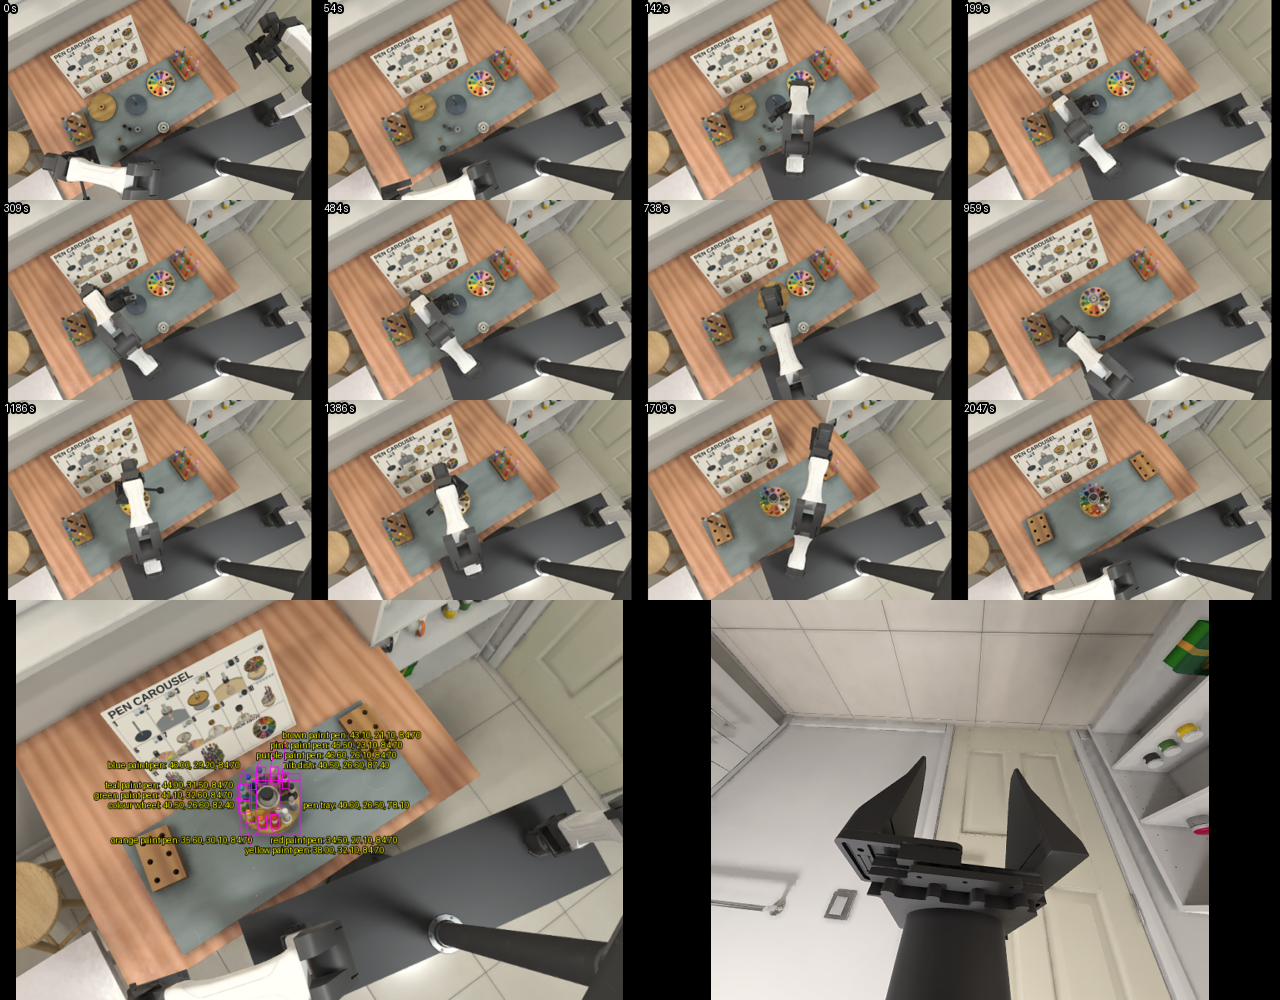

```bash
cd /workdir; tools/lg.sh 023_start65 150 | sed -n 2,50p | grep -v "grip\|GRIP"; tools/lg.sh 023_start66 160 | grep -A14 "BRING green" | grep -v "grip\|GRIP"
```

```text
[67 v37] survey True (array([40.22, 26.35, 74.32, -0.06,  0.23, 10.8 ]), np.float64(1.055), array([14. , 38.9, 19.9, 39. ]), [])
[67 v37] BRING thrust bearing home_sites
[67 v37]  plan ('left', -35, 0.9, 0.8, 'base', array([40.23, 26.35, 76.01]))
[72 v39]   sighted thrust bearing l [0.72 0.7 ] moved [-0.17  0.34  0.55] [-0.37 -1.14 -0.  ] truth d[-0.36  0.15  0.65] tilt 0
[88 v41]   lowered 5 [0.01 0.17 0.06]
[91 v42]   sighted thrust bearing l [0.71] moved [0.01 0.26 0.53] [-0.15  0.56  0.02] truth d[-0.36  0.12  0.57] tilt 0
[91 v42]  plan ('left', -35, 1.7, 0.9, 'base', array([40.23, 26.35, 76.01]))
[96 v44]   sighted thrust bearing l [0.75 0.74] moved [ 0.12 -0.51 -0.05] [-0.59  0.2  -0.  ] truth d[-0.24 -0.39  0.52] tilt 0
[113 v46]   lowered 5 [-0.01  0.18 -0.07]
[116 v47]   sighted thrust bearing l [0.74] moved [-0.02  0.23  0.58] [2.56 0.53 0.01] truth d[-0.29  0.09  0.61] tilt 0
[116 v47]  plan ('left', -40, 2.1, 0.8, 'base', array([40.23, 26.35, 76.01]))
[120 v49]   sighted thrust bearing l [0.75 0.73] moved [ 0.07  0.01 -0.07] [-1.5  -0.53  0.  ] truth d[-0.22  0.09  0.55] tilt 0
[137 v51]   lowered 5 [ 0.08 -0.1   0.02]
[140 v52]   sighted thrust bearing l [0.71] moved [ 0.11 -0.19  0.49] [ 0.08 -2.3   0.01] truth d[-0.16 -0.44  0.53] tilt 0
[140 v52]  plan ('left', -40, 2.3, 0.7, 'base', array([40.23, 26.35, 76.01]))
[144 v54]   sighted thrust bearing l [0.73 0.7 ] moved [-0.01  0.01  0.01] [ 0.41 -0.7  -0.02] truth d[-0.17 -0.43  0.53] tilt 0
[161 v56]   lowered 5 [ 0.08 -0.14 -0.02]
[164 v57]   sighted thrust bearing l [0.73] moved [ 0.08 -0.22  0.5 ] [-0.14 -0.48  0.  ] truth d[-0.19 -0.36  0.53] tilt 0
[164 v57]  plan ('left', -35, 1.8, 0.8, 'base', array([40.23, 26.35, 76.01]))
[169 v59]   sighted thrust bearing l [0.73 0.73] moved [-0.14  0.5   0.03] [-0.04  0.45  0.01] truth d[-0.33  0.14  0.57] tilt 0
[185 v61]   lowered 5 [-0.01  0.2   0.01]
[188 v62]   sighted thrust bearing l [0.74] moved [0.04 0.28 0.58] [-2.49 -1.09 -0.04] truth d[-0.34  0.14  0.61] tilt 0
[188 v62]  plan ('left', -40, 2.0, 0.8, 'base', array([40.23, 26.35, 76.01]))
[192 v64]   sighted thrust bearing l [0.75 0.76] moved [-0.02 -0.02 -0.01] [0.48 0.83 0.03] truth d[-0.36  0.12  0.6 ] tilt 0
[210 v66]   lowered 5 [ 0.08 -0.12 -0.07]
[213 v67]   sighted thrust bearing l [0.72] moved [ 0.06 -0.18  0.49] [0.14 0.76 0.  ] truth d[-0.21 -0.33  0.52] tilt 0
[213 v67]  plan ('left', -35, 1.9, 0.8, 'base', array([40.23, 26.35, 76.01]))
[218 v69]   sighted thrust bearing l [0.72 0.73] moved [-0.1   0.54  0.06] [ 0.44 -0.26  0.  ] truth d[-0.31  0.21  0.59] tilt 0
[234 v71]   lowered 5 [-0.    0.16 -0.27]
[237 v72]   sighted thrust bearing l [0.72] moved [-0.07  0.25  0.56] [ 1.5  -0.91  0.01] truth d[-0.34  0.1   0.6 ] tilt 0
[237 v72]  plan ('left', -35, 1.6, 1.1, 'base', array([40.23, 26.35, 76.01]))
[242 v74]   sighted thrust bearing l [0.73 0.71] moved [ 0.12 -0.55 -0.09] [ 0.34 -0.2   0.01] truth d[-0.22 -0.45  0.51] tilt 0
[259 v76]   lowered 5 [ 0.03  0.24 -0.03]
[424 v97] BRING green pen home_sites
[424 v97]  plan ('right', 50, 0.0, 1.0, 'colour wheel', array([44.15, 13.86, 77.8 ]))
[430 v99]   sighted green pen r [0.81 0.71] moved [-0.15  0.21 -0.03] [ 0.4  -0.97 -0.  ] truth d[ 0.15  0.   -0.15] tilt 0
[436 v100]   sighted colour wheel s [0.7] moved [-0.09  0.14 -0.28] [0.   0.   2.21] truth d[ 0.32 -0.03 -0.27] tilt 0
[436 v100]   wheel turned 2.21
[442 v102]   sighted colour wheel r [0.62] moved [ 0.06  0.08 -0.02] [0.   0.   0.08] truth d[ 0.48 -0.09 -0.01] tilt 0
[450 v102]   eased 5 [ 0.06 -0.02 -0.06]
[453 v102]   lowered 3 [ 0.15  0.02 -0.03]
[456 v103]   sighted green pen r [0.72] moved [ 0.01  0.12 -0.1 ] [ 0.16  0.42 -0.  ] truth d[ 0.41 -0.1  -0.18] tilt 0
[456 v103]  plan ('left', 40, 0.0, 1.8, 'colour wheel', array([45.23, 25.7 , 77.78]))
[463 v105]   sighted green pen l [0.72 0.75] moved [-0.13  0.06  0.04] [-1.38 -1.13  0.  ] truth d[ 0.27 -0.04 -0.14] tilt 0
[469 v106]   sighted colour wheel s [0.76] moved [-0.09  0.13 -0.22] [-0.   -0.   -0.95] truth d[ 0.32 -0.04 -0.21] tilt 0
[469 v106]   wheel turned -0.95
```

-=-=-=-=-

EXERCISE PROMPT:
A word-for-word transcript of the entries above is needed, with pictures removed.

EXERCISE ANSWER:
```bash
cd /workdir; tools/lg.sh 023_start65 150 | sed -n 2,50p | grep -v "grip\|GRIP"; tools/lg.sh 023_start66 160 | grep -A14 "BRING green" | grep -v "grip\|GRIP"
```

```text
[67 v37] survey True (array([40.22, 26.35, 74.32, -0.06,  0.23, 10.8 ]), np.float64(1.055), array([14. , 38.9, 19.9, 39. ]), [])
[67 v37] BRING thrust bearing home_sites
[67 v37]  plan ('left', -35, 0.9, 0.8, 'base', array([40.23, 26.35, 76.01]))
[72 v39]   sighted thrust bearing l [0.72 0.7 ] moved [-0.17  0.34  0.55] [-0.37 -1.14 -0.  ] truth d[-0.36  0.15  0.65] tilt 0
[88 v41]   lowered 5 [0.01 0.17 0.06]
[91 v42]   sighted thrust bearing l [0.71] moved [0.01 0.26 0.53] [-0.15  0.56  0.02] truth d[-0.36  0.12  0.57] tilt 0
[91 v42]  plan ('left', -35, 1.7, 0.9, 'base', array([40.23, 26.35, 76.01]))
[96 v44]   sighted thrust bearing l [0.75 0.74] moved [ 0.12 -0.51 -0.05] [-0.59  0.2  -0.  ] truth d[-0.24 -0.39  0.52] tilt 0
[113 v46]   lowered 5 [-0.01  0.18 -0.07]
[116 v47]   sighted thrust bearing l [0.74] moved [-0.02  0.23  0.58] [2.56 0.53 0.01] truth d[-0.29  0.09  0.61] tilt 0
[116 v47]  plan ('left', -40, 2.1, 0.8, 'base', array([40.23, 26.35, 76.01]))
[120 v49]   sighted thrust bearing l [0.75 0.73] moved [ 0.07  0.01 -0.07] [-1.5  -0.53  0.  ] truth d[-0.22  0.09  0.55] tilt 0
[137 v51]   lowered 5 [ 0.08 -0.1   0.02]
[140 v52]   sighted thrust bearing l [0.71] moved [ 0.11 -0.19  0.49] [ 0.08 -2.3   0.01] truth d[-0.16 -0.44  0.53] tilt 0
[140 v52]  plan ('left', -40, 2.3, 0.7, 'base', array([40.23, 26.35, 76.01]))
[144 v54]   sighted thrust bearing l [0.73 0.7 ] moved [-0.01  0.01  0.01] [ 0.41 -0.7  -0.02] truth d[-0.17 -0.43  0.53] tilt 0
[161 v56]   lowered 5 [ 0.08 -0.14 -0.02]
[164 v57]   sighted thrust bearing l [0.73] moved [ 0.08 -0.22  0.5 ] [-0.14 -0.48  0.  ] truth d[-0.19 -0.36  0.53] tilt 0
[164 v57]  plan ('left', -35, 1.8, 0.8, 'base', array([40.23, 26.35, 76.01]))
[169 v59]   sighted thrust bearing l [0.73 0.73] moved [-0.14  0.5   0.03] [-0.04  0.45  0.01] truth d[-0.33  0.14  0.57] tilt 0
[185 v61]   lowered 5 [-0.01  0.2   0.01]
[188 v62]   sighted thrust bearing l [0.74] moved [0.04 0.28 0.58] [-2.49 -1.09 -0.04] truth d[-0.34  0.14  0.61] tilt 0
[188 v62]  plan ('left', -40, 2.0, 0.8, 'base', array([40.23, 26.35, 76.01]))
[192 v64]   sighted thrust bearing l [0.75 0.76] moved [-0.02 -0.02 -0.01] [0.48 0.83 0.03] truth d[-0.36  0.12  0.6 ] tilt 0
[210 v66]   lowered 5 [ 0.08 -0.12 -0.07]
[213 v67]   sighted thrust bearing l [0.72] moved [ 0.06 -0.18  0.49] [0.14 0.76 0.  ] truth d[-0.21 -0.33  0.52] tilt 0
[213 v67]  plan ('left', -35, 1.9, 0.8, 'base', array([40.23, 26.35, 76.01]))
[218 v69]   sighted thrust bearing l [0.72 0.73] moved [-0.1   0.54  0.06] [ 0.44 -0.26  0.  ] truth d[-0.31  0.21  0.59] tilt 0
[234 v71]   lowered 5 [-0.    0.16 -0.27]
[237 v72]   sighted thrust bearing l [0.72] moved [-0.07  0.25  0.56] [ 1.5  -0.91  0.01] truth d[-0.34  0.1   0.6 ] tilt 0
[237 v72]  plan ('left', -35, 1.6, 1.1, 'base', array([40.23, 26.35, 76.01]))
[242 v74]   sighted thrust bearing l [0.73 0.71] moved [ 0.12 -0.55 -0.09] [ 0.34 -0.2   0.01] truth d[-0.22 -0.45  0.51] tilt 0
[259 v76]   lowered 5 [ 0.03  0.24 -0.03]
[424 v97] BRING green pen home_sites
[424 v97]  plan ('right', 50, 0.0, 1.0, 'colour wheel', array([44.15, 13.86, 77.8 ]))
[430 v99]   sighted green pen r [0.81 0.71] moved [-0.15  0.21 -0.03] [ 0.4  -0.97 -0.  ] truth d[ 0.15  0.   -0.15] tilt 0
[436 v100]   sighted colour wheel s [0.7] moved [-0.09  0.14 -0.28] [0.   0.   2.21] truth d[ 0.32 -0.03 -0.27] tilt 0
[436 v100]   wheel turned 2.21
[442 v102]   sighted colour wheel r [0.62] moved [ 0.06  0.08 -0.02] [0.   0.   0.08] truth d[ 0.48 -0.09 -0.01] tilt 0
[450 v102]   eased 5 [ 0.06 -0.02 -0.06]
[453 v102]   lowered 3 [ 0.15  0.02 -0.03]
[456 v103]   sighted green pen r [0.72] moved [ 0.01  0.12 -0.1 ] [ 0.16  0.42 -0.  ] truth d[ 0.41 -0.1  -0.18] tilt 0
[456 v103]  plan ('left', 40, 0.0, 1.8, 'colour wheel', array([45.23, 25.7 , 77.78]))
[463 v105]   sighted green pen l [0.72 0.75] moved [-0.13  0.06  0.04] [-1.38 -1.13  0.  ] truth d[ 0.27 -0.04 -0.14] tilt 0
[469 v106]   sighted colour wheel s [0.76] moved [-0.09  0.13 -0.22] [-0.   -0.   -0.95] truth d[ 0.32 -0.04 -0.21] tilt 0
[469 v106]   wheel turned -0.95
```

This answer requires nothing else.